University of South Carolina Aiken

Aiken S.C. 29801

 

Dear Vice Chancellor Premo-Hopkins

 

       In your letter of 13 May 1999, you requested assessment information concerning the physics class supplementary reading Zen and the Art of Motorcycle Maintenance  (ZMM) by Robert Pirsig.

 

       I enclose herewith documents titled Student Writings Concerning the Book Zen and the Art of Motorcycle Maintenance. These student writings have been my primary assessment information concerning the use of ZMM in my physics classes. I have marked with gray-tone the student writing which shows the student’s learning progress.

 

      You also expressed interest in evidence for increased motivation, better conceptual grasp, and better problem solving skills. Accordingly I have marked in the left margins of the above mentioned documents, instances of student writing in each of these areas using respective abbreviations:  M (n=98), C (n=9), and P (n=35). Other areas of student gain are summarized on page 3 of the 1993 -1996 document.

 

In three cases there was exceptional improvement in student performance in which the Zen Book reading seemed to play a large roll in the student’s progress.

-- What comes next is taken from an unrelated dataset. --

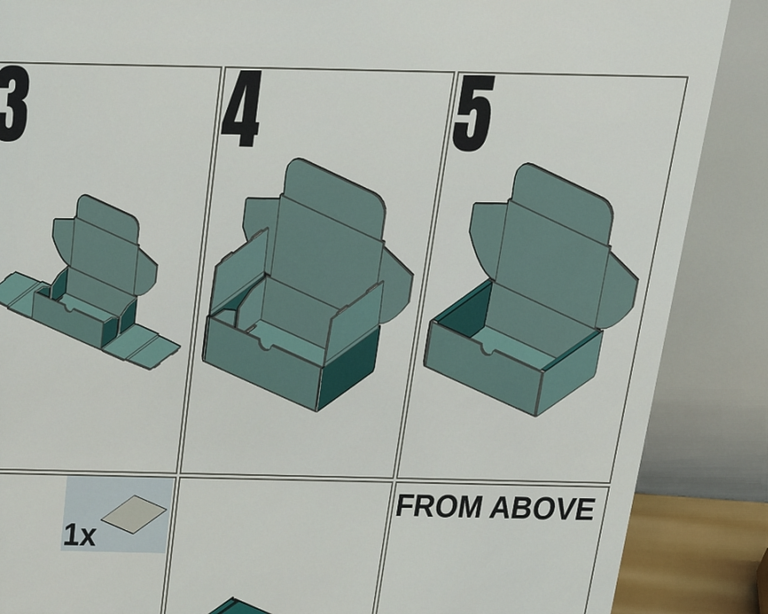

See RP, SS, and AD included in the above mentioned documents. At the end of each of these student’s compositions, I have added an analysis of what was happening to these students during their physics school year.

 

      I expect you will have time to read only a small portion of these documents. It will be sufficient to base your conclusions on a random reading sample of writing marked with gray-tone. The large number of pages is (only) for the purpose of allowing you to visually judge the full extent and variety of the student’s responses.

 

The student writing is in three separate documents as noted below.

Click on any of the three links to view document.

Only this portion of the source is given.